Right now my theory of Conceptual Typing is extremely complicated.
But there are two points that I can make in defense of the possible
feasibility of the idea.  One is that when a typing scheme for a
comment (or system of concepts) is chosen or sufficiently narrowed,
the resulting characteristics are more like a simpler formal
computational language. The other is that the system is not open to
every kind of variation, it is only open to some relations and
although the number of possible combinations of relations might be
huge, my expectation is that only a few will be reasonable once the
greater complex of relations appropriate for a particular case are
taken into account.  (It takes a great deal of information related to
a subject to really know one simple thing about it).  The problem that
there is always a possibility for something new to be learned makes it
more difficult, but there are a number of variations on the
implementation (of my theories) which would make it more versatile.
For instance it might be tested, based on what it had previously
learned or it might be tested with a limitation on the number or types
of new information that it might be learned during a training session.
 (I expect that an automated constraint on the possible variations
that might be considered relative to the analysis within some familiar
kind of situation is a fundamental method of learning.)
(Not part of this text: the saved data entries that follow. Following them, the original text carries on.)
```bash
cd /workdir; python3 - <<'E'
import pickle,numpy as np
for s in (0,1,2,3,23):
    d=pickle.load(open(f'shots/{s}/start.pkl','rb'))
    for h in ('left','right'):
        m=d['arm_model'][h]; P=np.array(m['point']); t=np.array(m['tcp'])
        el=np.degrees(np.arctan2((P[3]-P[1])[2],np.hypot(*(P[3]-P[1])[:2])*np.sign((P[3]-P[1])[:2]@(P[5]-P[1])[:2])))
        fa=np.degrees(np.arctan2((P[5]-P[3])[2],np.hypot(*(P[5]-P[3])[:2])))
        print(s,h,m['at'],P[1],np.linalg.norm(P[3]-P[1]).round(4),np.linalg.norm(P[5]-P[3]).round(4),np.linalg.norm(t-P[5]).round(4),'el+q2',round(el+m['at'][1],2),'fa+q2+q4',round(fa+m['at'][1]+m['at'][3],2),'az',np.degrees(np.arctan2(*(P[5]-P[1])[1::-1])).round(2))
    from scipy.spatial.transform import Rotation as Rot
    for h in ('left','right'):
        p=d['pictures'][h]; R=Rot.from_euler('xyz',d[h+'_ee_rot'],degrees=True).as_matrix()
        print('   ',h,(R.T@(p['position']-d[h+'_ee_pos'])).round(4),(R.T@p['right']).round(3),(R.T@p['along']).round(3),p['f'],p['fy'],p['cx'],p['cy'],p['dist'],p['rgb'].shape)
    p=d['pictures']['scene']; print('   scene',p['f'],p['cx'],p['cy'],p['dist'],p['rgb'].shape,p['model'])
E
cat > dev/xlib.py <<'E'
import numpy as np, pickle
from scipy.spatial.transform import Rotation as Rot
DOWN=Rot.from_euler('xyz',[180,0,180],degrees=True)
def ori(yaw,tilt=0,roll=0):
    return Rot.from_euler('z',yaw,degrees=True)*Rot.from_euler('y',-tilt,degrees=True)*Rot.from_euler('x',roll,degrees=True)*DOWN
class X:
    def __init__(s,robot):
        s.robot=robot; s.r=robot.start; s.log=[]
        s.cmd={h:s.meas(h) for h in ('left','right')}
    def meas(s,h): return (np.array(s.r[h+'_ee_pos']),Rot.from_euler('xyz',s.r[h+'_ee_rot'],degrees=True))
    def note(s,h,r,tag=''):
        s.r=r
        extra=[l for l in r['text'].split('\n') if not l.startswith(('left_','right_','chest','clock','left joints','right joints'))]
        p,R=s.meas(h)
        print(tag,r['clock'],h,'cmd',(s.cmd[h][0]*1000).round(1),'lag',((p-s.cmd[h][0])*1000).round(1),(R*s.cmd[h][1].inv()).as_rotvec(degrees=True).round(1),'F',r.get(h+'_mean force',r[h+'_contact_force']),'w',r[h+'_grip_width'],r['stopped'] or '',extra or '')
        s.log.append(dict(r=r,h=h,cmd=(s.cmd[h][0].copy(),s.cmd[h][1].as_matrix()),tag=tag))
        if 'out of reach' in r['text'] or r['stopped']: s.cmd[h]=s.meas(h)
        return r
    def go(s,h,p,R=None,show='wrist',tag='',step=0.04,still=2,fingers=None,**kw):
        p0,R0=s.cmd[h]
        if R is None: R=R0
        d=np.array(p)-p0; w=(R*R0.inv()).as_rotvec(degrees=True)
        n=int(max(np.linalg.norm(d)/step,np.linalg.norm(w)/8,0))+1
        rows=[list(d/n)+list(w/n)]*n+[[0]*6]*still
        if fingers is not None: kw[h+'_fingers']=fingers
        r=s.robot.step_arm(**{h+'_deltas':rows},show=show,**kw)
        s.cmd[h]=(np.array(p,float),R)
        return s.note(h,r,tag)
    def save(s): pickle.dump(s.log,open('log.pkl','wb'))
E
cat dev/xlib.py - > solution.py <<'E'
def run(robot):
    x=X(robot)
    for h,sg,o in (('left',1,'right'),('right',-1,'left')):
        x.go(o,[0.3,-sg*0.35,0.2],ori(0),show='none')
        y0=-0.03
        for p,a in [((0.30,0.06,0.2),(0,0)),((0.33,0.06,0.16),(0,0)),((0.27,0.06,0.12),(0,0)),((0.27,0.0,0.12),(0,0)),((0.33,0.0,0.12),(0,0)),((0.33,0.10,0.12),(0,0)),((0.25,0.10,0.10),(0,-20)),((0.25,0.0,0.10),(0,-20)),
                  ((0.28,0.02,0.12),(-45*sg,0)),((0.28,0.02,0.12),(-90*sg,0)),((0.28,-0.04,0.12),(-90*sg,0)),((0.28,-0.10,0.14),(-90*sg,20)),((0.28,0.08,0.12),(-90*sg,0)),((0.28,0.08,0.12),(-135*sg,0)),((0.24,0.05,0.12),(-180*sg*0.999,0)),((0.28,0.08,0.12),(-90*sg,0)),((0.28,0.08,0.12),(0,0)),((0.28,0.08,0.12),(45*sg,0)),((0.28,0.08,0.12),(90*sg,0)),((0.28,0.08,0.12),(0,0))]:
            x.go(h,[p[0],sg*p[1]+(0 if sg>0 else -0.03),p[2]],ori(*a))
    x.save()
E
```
So although there are a few big unsolved problems in my conjecture,
the essential features of this theory could be developed according to
some constraints which would make it simpler to work with.  Part of
the simplicity of the model is its versatility. -Jim Bromer

On Thu, Aug 15, 2013 at 5:30 PM, Jim Bromer <[email protected]> wrote:
> The Turing Test is not good enough to tell us if a particular AGI
> program is feasible. We also need to find some way to simplify the
> idea of AGI in order to start somewhere.  A particular model of AGI
> sub-programs may not turn out to be a good indicator of potential
> scalability but I feel that I have to try to devise some kind of test
> and then test the test out as long as near-human-like AGI is out of
> reach.
>
> There are some things that a human being can't figure out, so AGI is
> not going to be perfectly general.  But an AGI program also has to be
> able to deal with a great variety of situations similar to the way
> human beings can.
>
> And an AGI program also has to be able to come up with some pretty
> good insights about a variety of problems or situations.
>
> The idea of insight extends beyond a narrow solution to variations of
> one kind of problem, but it also extends beyond the narrow idea of one
> kind of response.  So not only does an AGI method have to give
> appropriate responses to a variety of problems it also has to be able
> to fit that analysis and response into a greater variety of relations.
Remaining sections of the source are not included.